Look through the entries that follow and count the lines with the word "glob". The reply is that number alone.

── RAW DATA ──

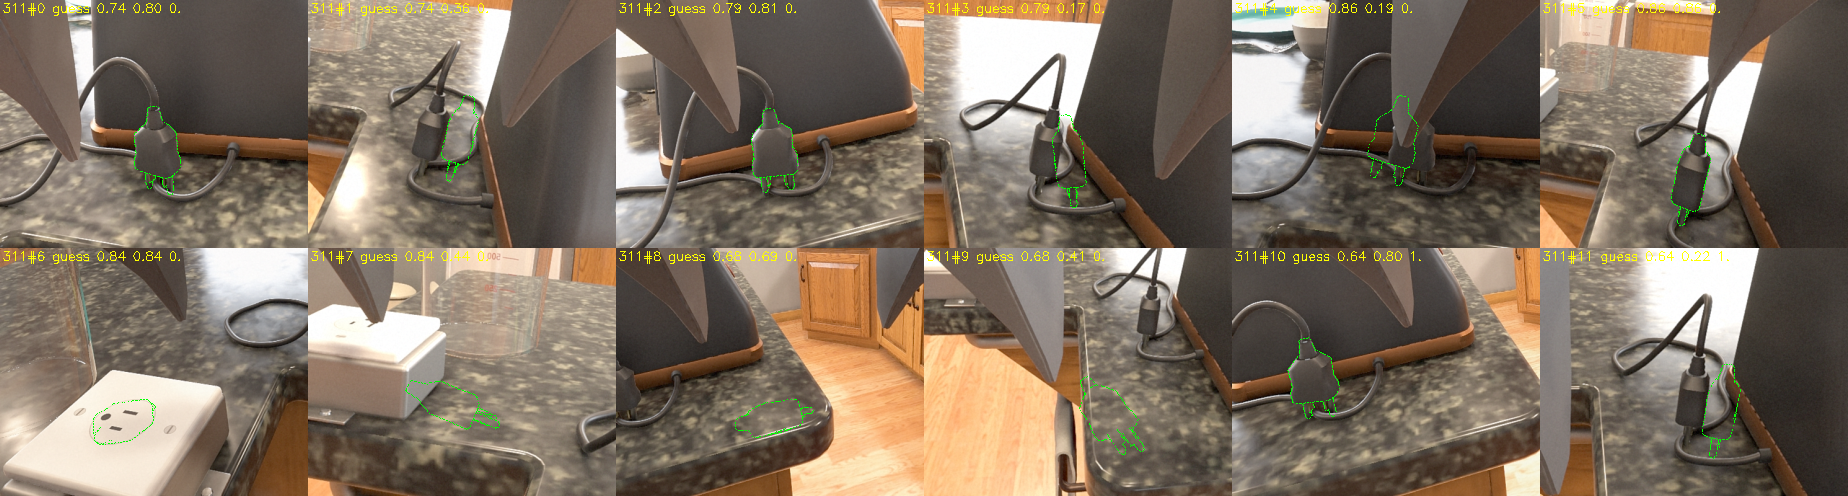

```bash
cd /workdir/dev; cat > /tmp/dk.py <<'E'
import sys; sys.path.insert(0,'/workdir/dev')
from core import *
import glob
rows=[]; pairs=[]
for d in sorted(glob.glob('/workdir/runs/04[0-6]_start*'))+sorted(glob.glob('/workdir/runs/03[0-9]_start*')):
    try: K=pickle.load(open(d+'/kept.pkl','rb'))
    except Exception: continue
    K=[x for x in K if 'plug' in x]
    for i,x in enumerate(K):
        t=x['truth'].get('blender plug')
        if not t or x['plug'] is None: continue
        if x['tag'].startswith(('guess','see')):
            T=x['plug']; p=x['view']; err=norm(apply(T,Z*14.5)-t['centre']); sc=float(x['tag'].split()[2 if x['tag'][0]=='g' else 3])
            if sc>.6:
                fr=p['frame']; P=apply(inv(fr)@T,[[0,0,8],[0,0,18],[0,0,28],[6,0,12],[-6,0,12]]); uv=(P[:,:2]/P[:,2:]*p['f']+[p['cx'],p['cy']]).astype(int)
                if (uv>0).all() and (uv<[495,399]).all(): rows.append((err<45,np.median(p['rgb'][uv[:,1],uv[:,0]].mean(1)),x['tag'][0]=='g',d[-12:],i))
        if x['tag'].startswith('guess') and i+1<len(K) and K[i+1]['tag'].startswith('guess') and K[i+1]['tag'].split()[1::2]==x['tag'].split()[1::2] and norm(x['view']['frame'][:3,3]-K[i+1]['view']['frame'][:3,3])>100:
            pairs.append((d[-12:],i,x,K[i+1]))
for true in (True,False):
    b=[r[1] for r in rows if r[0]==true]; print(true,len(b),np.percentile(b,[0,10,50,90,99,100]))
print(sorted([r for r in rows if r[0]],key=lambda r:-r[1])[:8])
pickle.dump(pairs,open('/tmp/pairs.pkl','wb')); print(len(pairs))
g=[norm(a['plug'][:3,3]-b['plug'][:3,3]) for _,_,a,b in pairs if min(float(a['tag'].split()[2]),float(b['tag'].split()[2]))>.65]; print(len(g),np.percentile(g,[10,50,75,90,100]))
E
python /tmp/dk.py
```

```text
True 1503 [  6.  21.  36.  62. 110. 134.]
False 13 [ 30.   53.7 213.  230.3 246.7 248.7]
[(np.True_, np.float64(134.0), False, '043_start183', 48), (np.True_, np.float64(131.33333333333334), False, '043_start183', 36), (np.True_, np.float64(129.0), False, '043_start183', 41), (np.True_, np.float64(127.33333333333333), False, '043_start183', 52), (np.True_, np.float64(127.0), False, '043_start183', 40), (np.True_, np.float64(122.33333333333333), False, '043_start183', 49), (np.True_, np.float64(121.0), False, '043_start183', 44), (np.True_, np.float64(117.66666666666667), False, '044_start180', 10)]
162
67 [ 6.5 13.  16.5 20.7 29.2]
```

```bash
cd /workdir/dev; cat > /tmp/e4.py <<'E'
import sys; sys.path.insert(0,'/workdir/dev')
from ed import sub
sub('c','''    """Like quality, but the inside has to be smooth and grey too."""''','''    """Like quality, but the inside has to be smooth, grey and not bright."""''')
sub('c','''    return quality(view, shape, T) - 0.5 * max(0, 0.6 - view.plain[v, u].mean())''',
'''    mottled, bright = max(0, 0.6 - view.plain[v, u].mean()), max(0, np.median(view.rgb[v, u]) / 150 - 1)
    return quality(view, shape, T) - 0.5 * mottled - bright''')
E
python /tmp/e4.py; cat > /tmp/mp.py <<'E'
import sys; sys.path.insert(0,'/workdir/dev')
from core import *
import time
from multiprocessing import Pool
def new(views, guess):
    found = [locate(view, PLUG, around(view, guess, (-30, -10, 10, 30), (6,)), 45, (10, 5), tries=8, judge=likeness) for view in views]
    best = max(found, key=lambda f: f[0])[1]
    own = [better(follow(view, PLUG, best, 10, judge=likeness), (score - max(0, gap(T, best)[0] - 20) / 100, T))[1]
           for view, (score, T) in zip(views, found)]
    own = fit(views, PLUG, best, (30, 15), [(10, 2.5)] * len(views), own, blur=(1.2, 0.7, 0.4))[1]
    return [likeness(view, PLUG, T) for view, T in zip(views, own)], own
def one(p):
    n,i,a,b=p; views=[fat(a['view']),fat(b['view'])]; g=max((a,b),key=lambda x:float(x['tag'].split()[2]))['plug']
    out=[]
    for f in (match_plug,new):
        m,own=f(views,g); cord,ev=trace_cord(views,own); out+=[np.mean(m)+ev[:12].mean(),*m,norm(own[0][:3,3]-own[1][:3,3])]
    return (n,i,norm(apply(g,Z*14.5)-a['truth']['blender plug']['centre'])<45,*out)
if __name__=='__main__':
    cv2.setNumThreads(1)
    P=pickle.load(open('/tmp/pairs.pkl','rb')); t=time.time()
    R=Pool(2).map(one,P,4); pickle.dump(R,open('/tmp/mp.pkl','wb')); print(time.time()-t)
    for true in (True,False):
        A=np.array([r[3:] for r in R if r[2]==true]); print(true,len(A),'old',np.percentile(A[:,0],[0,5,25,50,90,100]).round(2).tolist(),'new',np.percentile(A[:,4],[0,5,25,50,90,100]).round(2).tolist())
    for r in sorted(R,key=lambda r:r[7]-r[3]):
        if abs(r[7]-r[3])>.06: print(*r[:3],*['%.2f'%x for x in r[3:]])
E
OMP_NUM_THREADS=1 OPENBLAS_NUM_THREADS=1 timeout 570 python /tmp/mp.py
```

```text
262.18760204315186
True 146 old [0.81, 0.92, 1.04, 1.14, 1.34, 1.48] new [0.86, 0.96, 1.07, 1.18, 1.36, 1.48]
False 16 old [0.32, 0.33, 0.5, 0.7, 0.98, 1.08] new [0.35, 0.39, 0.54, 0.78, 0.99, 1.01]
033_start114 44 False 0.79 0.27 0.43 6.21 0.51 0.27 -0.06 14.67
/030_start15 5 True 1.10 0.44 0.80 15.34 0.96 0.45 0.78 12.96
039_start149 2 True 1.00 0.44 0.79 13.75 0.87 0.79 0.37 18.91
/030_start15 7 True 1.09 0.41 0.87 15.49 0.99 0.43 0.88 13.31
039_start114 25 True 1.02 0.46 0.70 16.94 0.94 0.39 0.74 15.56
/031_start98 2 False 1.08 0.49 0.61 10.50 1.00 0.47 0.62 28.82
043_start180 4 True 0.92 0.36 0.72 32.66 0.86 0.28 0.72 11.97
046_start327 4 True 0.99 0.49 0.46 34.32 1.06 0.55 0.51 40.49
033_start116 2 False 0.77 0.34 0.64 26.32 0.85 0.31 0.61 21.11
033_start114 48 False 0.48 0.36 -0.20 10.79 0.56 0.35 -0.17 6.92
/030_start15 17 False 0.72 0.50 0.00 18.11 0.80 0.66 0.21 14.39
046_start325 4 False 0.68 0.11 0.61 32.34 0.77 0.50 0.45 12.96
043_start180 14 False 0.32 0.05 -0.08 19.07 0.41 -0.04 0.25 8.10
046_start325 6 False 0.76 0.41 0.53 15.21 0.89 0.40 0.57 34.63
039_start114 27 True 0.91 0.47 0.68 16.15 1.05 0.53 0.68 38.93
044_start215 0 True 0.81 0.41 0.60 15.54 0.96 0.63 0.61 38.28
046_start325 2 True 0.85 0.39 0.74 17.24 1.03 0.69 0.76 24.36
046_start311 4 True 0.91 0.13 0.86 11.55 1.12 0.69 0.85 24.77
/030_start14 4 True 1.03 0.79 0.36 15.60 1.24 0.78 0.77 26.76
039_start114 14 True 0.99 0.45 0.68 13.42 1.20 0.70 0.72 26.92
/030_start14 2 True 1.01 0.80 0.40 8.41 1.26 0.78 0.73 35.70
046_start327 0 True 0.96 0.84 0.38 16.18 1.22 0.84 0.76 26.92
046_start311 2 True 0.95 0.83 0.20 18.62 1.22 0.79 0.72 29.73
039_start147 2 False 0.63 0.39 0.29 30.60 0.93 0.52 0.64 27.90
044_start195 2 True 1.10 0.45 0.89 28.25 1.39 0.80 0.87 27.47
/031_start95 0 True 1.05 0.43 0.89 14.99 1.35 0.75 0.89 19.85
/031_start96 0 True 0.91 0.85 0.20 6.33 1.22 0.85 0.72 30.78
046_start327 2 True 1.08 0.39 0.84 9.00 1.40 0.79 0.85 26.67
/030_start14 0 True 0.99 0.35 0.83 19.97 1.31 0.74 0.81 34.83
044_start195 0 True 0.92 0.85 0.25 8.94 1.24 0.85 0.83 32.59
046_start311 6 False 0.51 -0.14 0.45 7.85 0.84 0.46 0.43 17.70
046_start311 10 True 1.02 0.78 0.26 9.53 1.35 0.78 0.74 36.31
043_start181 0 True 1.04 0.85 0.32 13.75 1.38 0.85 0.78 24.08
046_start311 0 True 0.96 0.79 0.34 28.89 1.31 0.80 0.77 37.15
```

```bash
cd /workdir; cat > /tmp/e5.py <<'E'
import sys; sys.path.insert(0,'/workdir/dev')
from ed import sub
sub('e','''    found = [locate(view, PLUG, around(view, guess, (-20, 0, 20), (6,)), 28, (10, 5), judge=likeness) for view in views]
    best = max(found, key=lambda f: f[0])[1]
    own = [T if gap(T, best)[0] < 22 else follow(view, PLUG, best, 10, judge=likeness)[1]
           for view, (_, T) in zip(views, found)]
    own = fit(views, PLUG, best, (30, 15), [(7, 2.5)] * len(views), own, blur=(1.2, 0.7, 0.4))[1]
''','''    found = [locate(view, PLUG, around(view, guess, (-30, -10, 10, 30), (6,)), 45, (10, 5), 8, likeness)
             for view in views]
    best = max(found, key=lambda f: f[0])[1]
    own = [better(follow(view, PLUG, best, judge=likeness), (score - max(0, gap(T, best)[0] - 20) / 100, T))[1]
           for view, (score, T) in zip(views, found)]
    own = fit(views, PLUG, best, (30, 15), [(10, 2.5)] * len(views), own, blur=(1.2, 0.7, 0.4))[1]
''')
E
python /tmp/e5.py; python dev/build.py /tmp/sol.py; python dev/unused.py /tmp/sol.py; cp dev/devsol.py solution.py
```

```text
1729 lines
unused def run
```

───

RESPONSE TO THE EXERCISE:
2